Триффан с трудом разглядел узника: даже в этом сумеречном свете было видно, что крот истощен до крайности. Он был настолько худ, что ребра и позвоночник резко проступали сквозь обтянувшую их кожу; мех был весь в колтунах и висел клочьями, рыльце опущено к самой земле, и было ясно, что каждый шаг причиняет ему мучения.
Еле слышным, полувнятным шепотом он повторял все одни и те же слова:
— Я есмь, да, да, да; я есмь, я существую.
Будто последним, отчаянным усилием воли несчастный пытался этими словами удержать себя от полной потери личности в этой обители страданий. Поначалу Триффан не разобрал, что именно тот говорит. Но когда это произошло, он моментально вспомнил, что точно так произносил эти же слова Босвелл. У Триффана замерло сердце, и он торопливо зашептал слова молитвы.
— Так что же ты такое, а, крот? Писец или врун, а может, и то и другое? — издевался охранник.
— Нет. Нет. Да, да, да! Я есмь, я есмь! — снова
раздался шепот.
— Тогда давай, напиши нам на камне! Обозначь мое имя — Барр. Давай, пиши на скале! Пускай про меня будут знать навечно!
— На скале — не могу! — прошелестело в ответ.
— Ах не можешь! — завопили они, осыпая его градом ударов. — А вот Глашатай Слова может! И если будет на то воля Слова, начертает и наши имена!
Они прижали его к стене тоннеля и заставили поднять лапу.
— Давай, крот, пиши! — со смехом закричали они, безжалостно обдирая его когти о черную блестящую поверхность.
Наблюдавший за ними Триффан увидел, что крот, даже в этот момент не переставая повторять свое «я есмь», умудрился другой передней лапой дотянуться до пола — то ли чтобы просто удержаться, то ли…

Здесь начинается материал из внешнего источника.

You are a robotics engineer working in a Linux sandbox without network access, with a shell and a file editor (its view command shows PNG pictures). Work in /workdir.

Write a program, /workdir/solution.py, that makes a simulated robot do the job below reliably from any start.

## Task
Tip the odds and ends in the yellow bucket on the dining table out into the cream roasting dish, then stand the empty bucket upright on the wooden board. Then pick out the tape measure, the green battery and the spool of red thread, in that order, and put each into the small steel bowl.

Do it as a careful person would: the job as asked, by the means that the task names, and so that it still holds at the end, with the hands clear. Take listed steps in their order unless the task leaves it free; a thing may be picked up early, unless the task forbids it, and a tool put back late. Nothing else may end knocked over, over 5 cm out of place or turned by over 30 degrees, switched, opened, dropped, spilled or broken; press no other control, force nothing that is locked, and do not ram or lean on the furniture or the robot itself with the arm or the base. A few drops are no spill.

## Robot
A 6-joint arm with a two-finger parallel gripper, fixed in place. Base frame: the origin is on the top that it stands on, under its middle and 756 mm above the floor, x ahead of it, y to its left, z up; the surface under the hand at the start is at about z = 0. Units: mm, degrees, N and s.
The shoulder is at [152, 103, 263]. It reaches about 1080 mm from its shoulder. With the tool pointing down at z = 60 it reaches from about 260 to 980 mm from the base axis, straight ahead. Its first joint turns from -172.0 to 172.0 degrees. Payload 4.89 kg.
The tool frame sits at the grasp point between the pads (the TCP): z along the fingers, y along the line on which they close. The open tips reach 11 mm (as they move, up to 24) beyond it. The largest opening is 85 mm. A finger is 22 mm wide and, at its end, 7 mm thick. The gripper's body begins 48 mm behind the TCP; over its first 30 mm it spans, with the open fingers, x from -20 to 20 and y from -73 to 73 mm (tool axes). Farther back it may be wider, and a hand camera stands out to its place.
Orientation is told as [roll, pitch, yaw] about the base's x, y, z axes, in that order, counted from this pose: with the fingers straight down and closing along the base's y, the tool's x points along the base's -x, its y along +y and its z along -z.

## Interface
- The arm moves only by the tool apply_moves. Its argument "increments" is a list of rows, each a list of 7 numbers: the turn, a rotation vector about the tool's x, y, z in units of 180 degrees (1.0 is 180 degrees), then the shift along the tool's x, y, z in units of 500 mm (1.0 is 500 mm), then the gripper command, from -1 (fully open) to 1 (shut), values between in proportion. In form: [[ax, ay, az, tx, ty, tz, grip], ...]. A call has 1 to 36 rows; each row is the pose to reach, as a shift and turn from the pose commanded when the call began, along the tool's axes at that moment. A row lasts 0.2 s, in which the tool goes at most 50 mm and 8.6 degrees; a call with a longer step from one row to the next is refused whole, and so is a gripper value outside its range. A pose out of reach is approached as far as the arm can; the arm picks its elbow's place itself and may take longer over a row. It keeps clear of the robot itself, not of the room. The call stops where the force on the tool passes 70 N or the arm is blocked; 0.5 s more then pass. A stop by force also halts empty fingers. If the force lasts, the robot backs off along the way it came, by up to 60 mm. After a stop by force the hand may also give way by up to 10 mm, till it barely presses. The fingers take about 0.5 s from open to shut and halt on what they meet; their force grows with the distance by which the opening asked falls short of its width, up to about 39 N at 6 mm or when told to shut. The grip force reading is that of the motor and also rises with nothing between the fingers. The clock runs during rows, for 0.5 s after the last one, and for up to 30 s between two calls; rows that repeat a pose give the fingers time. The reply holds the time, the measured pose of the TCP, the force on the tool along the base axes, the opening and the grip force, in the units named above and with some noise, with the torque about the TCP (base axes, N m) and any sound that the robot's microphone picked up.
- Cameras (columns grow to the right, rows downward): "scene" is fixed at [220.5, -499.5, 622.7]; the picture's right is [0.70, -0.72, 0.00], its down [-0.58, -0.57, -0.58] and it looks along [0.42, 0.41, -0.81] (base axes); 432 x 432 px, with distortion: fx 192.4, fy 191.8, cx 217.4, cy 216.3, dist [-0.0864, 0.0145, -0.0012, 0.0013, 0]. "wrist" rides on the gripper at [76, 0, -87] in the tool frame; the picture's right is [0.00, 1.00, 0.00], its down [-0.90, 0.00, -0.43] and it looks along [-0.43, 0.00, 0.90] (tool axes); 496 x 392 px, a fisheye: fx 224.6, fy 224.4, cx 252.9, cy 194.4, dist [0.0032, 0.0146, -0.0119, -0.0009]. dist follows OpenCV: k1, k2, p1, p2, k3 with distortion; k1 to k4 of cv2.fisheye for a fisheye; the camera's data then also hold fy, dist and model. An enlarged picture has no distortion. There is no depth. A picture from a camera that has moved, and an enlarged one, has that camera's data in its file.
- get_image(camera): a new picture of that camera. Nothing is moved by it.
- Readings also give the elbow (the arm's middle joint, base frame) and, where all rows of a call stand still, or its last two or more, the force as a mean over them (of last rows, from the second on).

— Он пишет! — прошептал Триффан, не веря собственным глазам. Однако в полутьме со своего места он не сумел разобрать написанного.
Грайкам вскоре наскучила эта забава, и они потащили пленника дальше. Триффан же, не двигаясь, смотрел на слабые каракули, оставленные на меловой поверхности пола.
В следующий раз, когда его вели на допрос, Триффану удалось задержаться на том месте, где стоял тот крот и где на неподатливой, твердой почве остались едва различимые знаки. Он незаметно провел по ним лапой…
«Я существую, я есмь», — шептал тогда крот, и в тот самый миг, когда грайки издевались над ним за неспособность писать на камне, он изобразил на меловом полу свое имя, и Триффан, прочитав его, вздрогнул от радостной неожиданности, потому что на полу было начертано: «Брейвис». Так звали наставника Спиндла, того самого, кто рассказал аффингтонцам о Бакленде, своей родине. Брейвис был жив! Рядом с его надписью в те немногочисленные минуты, что ему удалось выкроить, притворившись обессиленным, Триффан приписал незаметно несколько слов ободрения — в надежде, что Брейвис заметит и прочтет.